Thousands of planning applications across London are sitting on top of stale, duplicated, or mismatched property images — and the decisions about how to fix that are coming to a head this autumn. The problem, long dismissed as a bureaucratic backwater, is now drawing scrutiny from City Hall and borough planning departments alike as digital overhauls mandated under the Levelling-up and Regeneration Act 2023 force local authorities to modernise their public-facing records.
The timing matters because Labour's planning reform agenda has put unprecedented pressure on councils to process applications faster and more transparently. When an online planning portal displays the wrong elevation photo — a common occurrence where a submitted image is duplicated across multiple applications — objectors and decision-makers are working from fiction. In a high-density borough like Tower Hamlets, where dozens of applications move through the system each week, a single misattributed image can compromise a consultation and, ultimately, a decision notice.

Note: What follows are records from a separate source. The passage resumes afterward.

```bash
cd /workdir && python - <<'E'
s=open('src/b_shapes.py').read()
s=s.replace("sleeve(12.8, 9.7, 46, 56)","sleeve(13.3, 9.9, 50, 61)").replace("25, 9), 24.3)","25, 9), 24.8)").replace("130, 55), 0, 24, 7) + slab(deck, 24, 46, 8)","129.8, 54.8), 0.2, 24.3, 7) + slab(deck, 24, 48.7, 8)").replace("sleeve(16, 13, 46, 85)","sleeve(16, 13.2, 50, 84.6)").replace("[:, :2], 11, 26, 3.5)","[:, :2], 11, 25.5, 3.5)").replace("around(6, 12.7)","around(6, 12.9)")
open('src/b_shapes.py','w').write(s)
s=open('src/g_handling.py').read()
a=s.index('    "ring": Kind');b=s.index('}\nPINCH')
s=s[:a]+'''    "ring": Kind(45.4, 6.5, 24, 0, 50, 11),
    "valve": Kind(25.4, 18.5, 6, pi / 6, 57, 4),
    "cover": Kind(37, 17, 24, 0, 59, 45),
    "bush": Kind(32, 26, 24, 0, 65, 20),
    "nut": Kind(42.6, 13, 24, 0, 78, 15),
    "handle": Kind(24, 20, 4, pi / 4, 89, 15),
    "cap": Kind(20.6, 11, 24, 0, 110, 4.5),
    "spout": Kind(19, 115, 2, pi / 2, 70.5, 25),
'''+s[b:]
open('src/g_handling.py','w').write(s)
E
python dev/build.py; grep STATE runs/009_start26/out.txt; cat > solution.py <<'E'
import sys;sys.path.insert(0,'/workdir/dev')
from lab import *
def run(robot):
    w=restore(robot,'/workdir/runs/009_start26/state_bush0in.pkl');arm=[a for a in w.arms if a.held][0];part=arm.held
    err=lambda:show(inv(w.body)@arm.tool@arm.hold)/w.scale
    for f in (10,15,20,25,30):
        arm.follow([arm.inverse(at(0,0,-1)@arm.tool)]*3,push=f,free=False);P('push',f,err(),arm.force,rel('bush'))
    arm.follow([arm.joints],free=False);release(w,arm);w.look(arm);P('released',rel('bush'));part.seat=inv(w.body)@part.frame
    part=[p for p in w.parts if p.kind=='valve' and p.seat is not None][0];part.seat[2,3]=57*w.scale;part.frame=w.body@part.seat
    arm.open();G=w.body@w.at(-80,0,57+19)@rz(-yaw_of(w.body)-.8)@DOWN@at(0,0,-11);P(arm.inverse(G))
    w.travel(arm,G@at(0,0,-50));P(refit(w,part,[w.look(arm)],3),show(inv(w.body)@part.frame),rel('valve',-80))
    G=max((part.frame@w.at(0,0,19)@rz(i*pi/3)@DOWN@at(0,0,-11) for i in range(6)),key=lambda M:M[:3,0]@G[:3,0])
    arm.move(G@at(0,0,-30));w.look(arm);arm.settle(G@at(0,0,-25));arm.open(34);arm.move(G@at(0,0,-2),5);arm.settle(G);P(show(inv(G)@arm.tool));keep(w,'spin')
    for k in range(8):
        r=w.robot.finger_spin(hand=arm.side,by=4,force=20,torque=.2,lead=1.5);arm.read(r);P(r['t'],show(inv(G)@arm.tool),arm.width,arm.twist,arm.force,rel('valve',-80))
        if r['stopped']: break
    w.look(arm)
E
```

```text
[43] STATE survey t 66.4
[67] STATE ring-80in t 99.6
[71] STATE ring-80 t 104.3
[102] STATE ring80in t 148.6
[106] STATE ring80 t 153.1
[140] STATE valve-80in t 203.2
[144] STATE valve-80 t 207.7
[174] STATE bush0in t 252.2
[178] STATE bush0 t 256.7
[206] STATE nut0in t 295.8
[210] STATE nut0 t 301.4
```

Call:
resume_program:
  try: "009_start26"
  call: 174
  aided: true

Where the Pressure Is Sharpest
Two locations illustrate the stakes clearly. The London Legacy Development Corporation, which oversees planning across the Queen Elizabeth Olympic Park area in Stratford, uses a shared portal infrastructure that boroughs cannot unilaterally amend. Duplicate images lodged during high-volume application windows — particularly around the 2024 surge in build-to-rent submissions — have remained visible in the public record months after the relevant decisions were issued. Separately, the London Borough of Southwark, which processed more than 3,400 planning decisions in the 2024–25 financial year according to its published performance data, has acknowledged backlogs in its document management system through its planning committee minutes.
The Greater London Authority is also invested. Sadiq Khan's planning team at City Hall holds strategic oversight for major developments — those above 150 units, or above certain height thresholds — and relies on accurate visual documentation when reviewing schemes referred up from boroughs. Where duplicate images obscure a proposed building's actual massing or street-level impact, the referral process risks being built on incomplete information.
The practical mechanism for replacement is straightforward but politically awkward. Under the Town and Country Planning (Development Management Procedure) Order 2015, applicants can submit superseding documents, and councils can update public portals accordingly. What councils cannot easily do is compel applicants to submit corrected images retrospectively — particularly on applications that are already determined. That gap is where the real decision lies.
What Happens Next
Three decisions will shape how this resolves over the next six to twelve months. First, the Planning and Infrastructure Bill, currently progressing through Parliament, includes provisions for standardised digital submission requirements. If those provisions survive committee scrutiny intact, local authorities would gain clearer grounds to reject or flag applications with non-compliant image files before they enter the public record — preventing the duplication problem at source rather than chasing it afterwards.
Second, the Planning Portal — the national system through which roughly 98 per cent of English planning applications are submitted electronically, according to its own published figures — is undergoing a technical refresh. Its roadmap, published in early 2026, sets a target of later this year for improved file-validation tools that would flag suspected duplicate attachments at the point of upload. Whether that timeline holds is uncertain, but boroughs from Hackney to Hammersmith and Fulham have been told to align their local portal configurations with the new standards by the fourth quarter of 2026.
Third, and most immediately, individual applicants and their architects face a choice. Correcting the record on a live or recently determined application requires a formal amendment submission and, in some cases, re-notification of neighbours on Coldharbour Lane in Lambeth or Bermondsey Street in Southwark — adding weeks and cost. Many agents are waiting to see whether the Planning Portal's new validation tools will automate the fix. That wait-and-see posture may itself become a problem if it persists into the autumn application season, when submission volumes historically spike.
For Londoners with a stake in a live planning decision — whether as applicant, objector, or neighbour — the practical advice is to cross-check any image attached to an application against the written description and address on the decision notice. Discrepancies can be reported directly to the relevant borough's planning department, which retains the power to request corrected documentation regardless of where the technical fix eventually lands.